CRISE EXISTENCIAL / CRISE ANCESTRAL

CRISE EXISTENCIAL / CRISE ANCESTRAL

O MUNDO GIRA, GIRA, GIRA, GIRA E GIRA E GIRA E GIRA

Tales From Topograph Oceans é um Álbum de vinil. Denominação mais que adequada, as partes da capa se abrem como as de um álbum. O YES é um grupo de rock progressivo, formado, em 1968, por: Jon Anderson (vocal), Chris Squire (baixo), Peter Banks (guitarra) Tony Kaye (teclado), Bill Bruford (bateria). Esse LP é um dos meus preferidos, quando estou naqueles dias de só sentir, sem pensar, de querer sem querer. A voz de Jon Anderson entra pelos poros, pela alma, pela cabeça: congrega, de repente, todos os sons do mundo. Naqueles dias em que só escrevo frases curtas, textos curtos, para não encher a paciência de leitores desavisados, que, por ventura, queiram perder o seu tempo com meu desatinos.

Tempo, moeda hipervalorizada, em que a urgência substitui a inteligência. Tempo em que passar os olhos por cima das palavras, ler o primeiro e o último parágrafos significa apertar a mãozinha do CURTIR na parte inferior do post. (CURTIR, com a mãozinha, naquela posição, polegar entumecido, um dia, significou "tinindo", isto é, "joia"). "Álbum" é palavra ótima em tempos de Play Store, de só som. O danado escapuliu das minhas mãos, escapuliu da estante e bateu na minha cara pálida hoje de manhã. É música concreta, palpável, não é virtual. Limpar um disco de vinil corresponde a passar talco ("talco" é ótimo em tempos de lencinhos umidecidos Pampers), no bumbum de um bebê.

Qualquer arranhadura é uma farpa no dedo, um crime de lesa paixão. A capa é um show, uma daquelas obras de arte do mitológico Storm Thorgerson. Inventaram fitas cassetes, CDs e outras engenhocas guarda som. Nenhuma tem a sonoridade de um vinil nem a "viagem" numa capa de um Long Play, desenhada por Thorgerson. Um disco era um conjunto de artes.

A indústria do entretimento detonou a molecada que nunca saberá como é lindo embarcar nessa viagem.

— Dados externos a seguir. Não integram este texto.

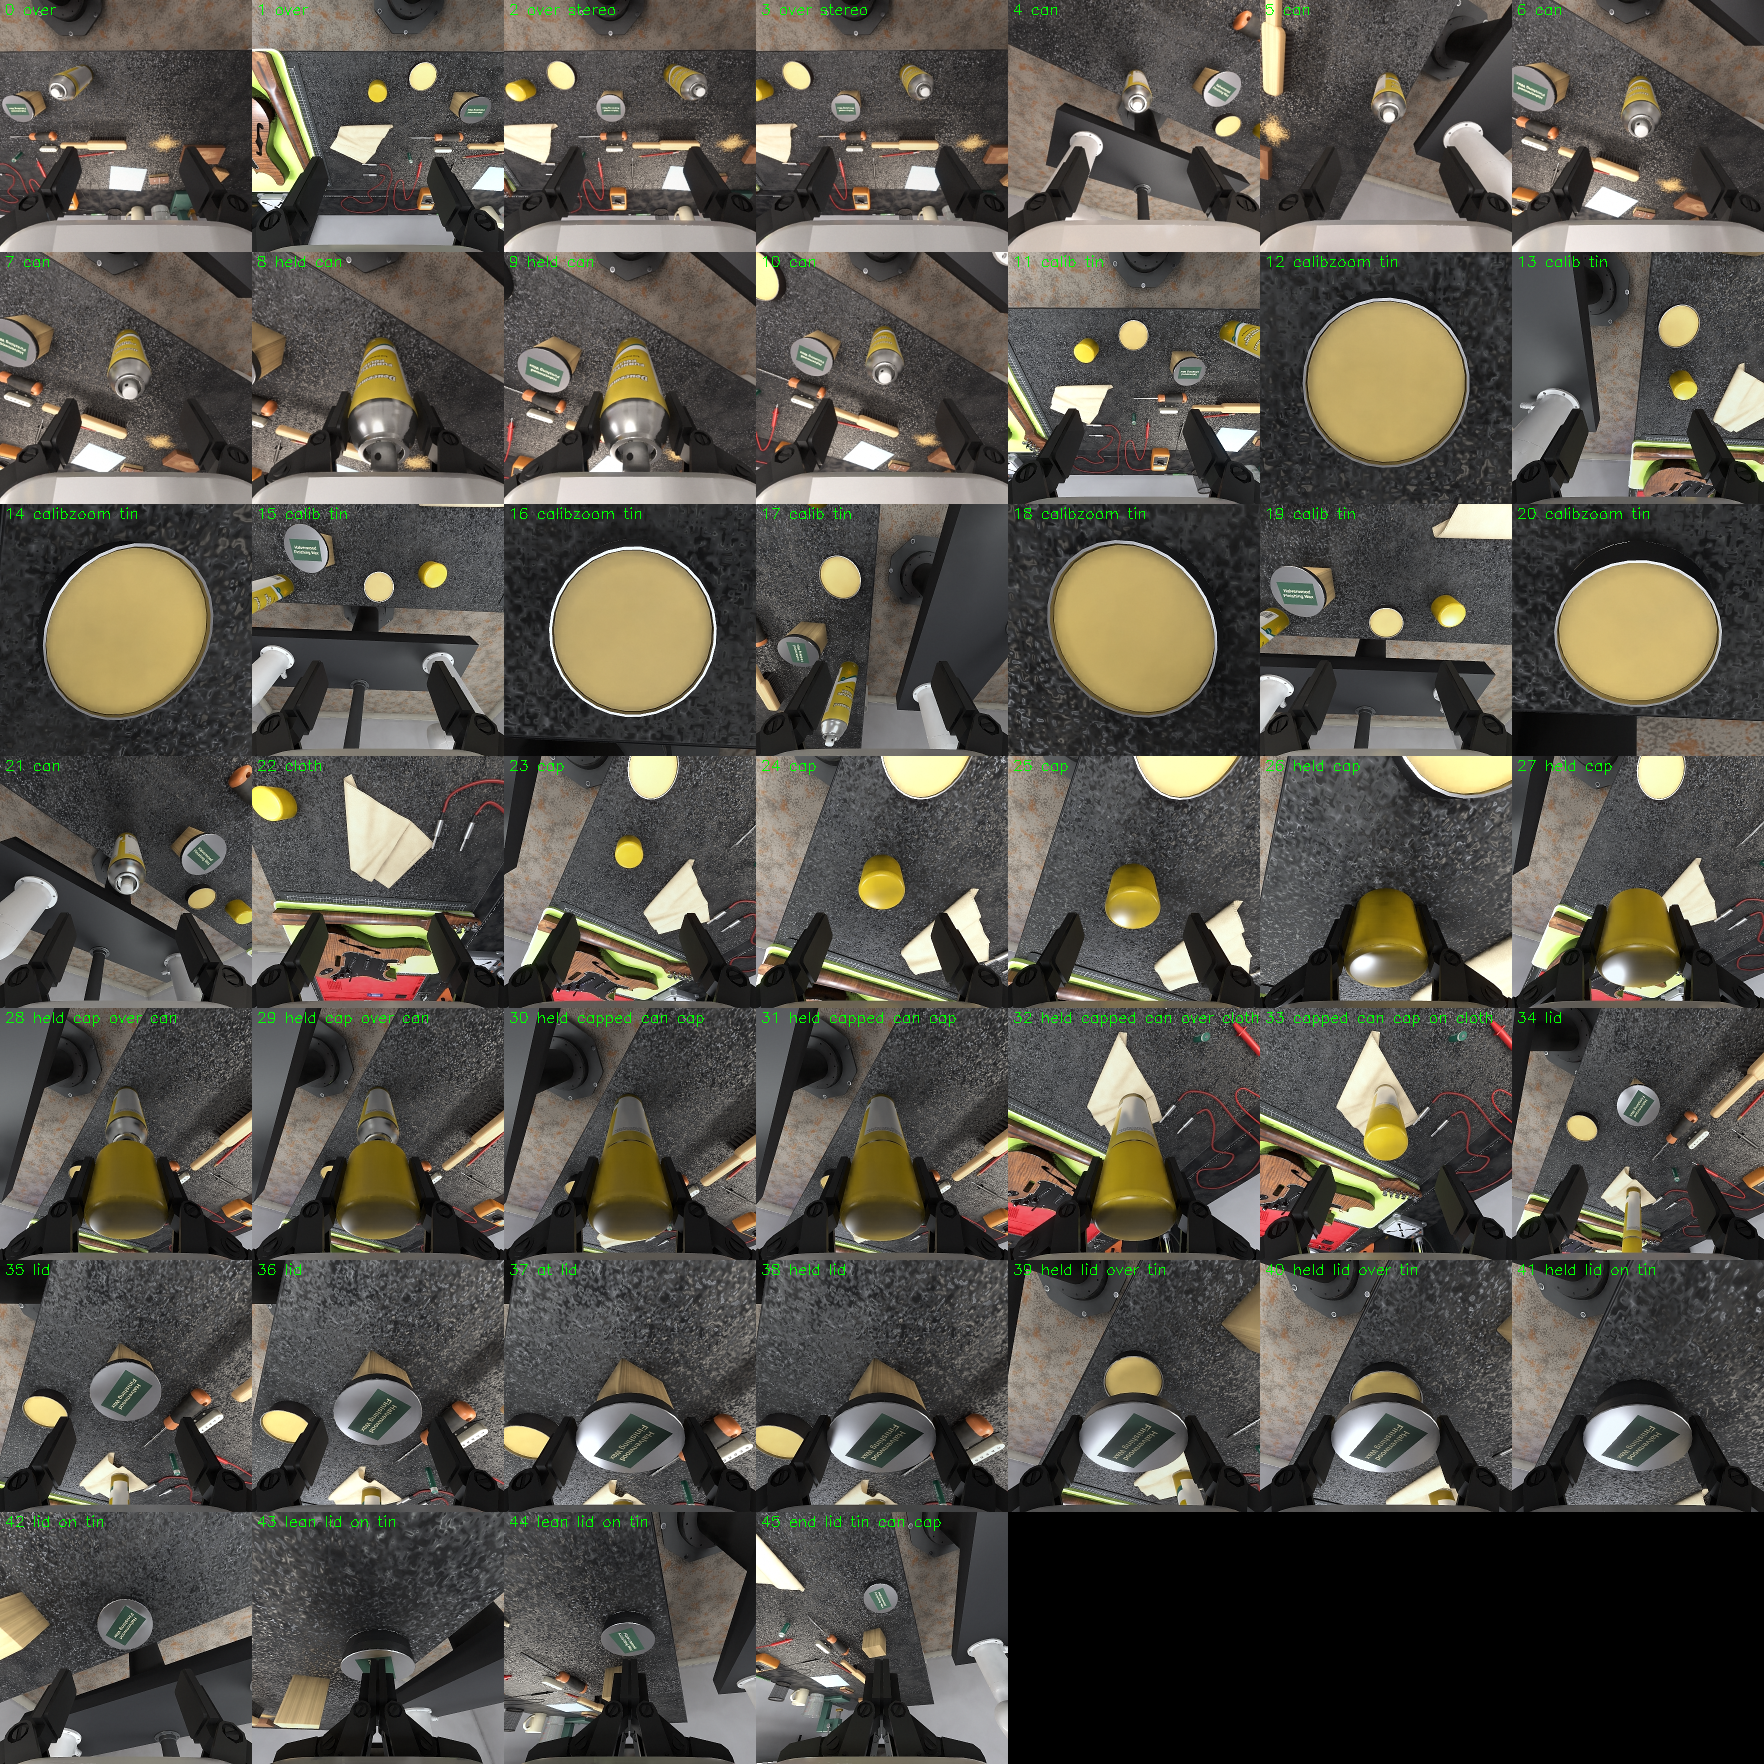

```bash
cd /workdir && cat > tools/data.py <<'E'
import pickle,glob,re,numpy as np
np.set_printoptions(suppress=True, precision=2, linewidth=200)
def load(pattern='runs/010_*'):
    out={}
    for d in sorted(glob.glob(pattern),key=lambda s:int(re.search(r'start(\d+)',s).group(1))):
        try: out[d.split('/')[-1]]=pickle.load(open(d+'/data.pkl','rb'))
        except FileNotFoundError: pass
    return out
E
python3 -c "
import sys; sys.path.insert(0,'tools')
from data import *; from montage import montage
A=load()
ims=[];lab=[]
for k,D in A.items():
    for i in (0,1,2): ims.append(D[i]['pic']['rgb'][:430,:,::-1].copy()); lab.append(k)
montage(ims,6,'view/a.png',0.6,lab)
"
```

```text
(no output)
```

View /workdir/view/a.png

Vem-me uma dúvida: Será que teria algum tesão nisso? Acostumou-se a carregar o mundo num pendrive, numa nuvem, com a cabeça nas nuvens, sem CURTIR, de fato, sem sonhar tendo a voz de Anderson como fundo musical.

Coisa pior. Essa molecada não terá também qualquer possibilidade de errar propositalmente, sem que um maldito corretor venha impedi-la de fazer isso. Não tenho nem ninguém tem mais esse direito. O anta do corretor induz ao erro, quando acerto. Não terá o tesão de datilografar numa Olivetti Lettera, rodar páginas num mimiógrafo. Encontrei a minha, portátil, hoje. Amiga velha de tantos velhos poemas, velhos contos, velhas crônicas, velhos "eus", como encontrei também uma edição amarelada de "A idade da razão", de Jean-Paul Sartre.

A moçada não terá o prazer de sentir o perfume de um livro antigo, cujas páginas amareladas trazem a mesma tonalidade dos dedos de quem fumava Minister. (Tento escrever Minister, porém o maldito corretor insiste em me corromper com as palavras "ministério" e, agora, "ministro"). Ninguém merece isso! Sou corrompido por um dedo sem me corromper.

Só para prevenir um louco desavisado: o "Álbum" do Yes é duplo. Uma aventura para quem pode encontrar os amigos, apagar a luz do quarto e mergulhar sem falar. Um dia pensei como o Alvin Lee, guitarrista mágico, do Ten Years after: "I love to change the world". Desisti: não consigo mudar nem a mim mesmo, como mudaria o mundo? E essa saudade dói que nem um tapa na cara (aquele de fraturar uma paixão e o intelecto). Se é que me entendem e também a Ian Anderson, do Jethro Tul, quando berra com sua flauta mágica: " TO OLD TO ROCK'ROLL, TOO YOUNG TO DIE".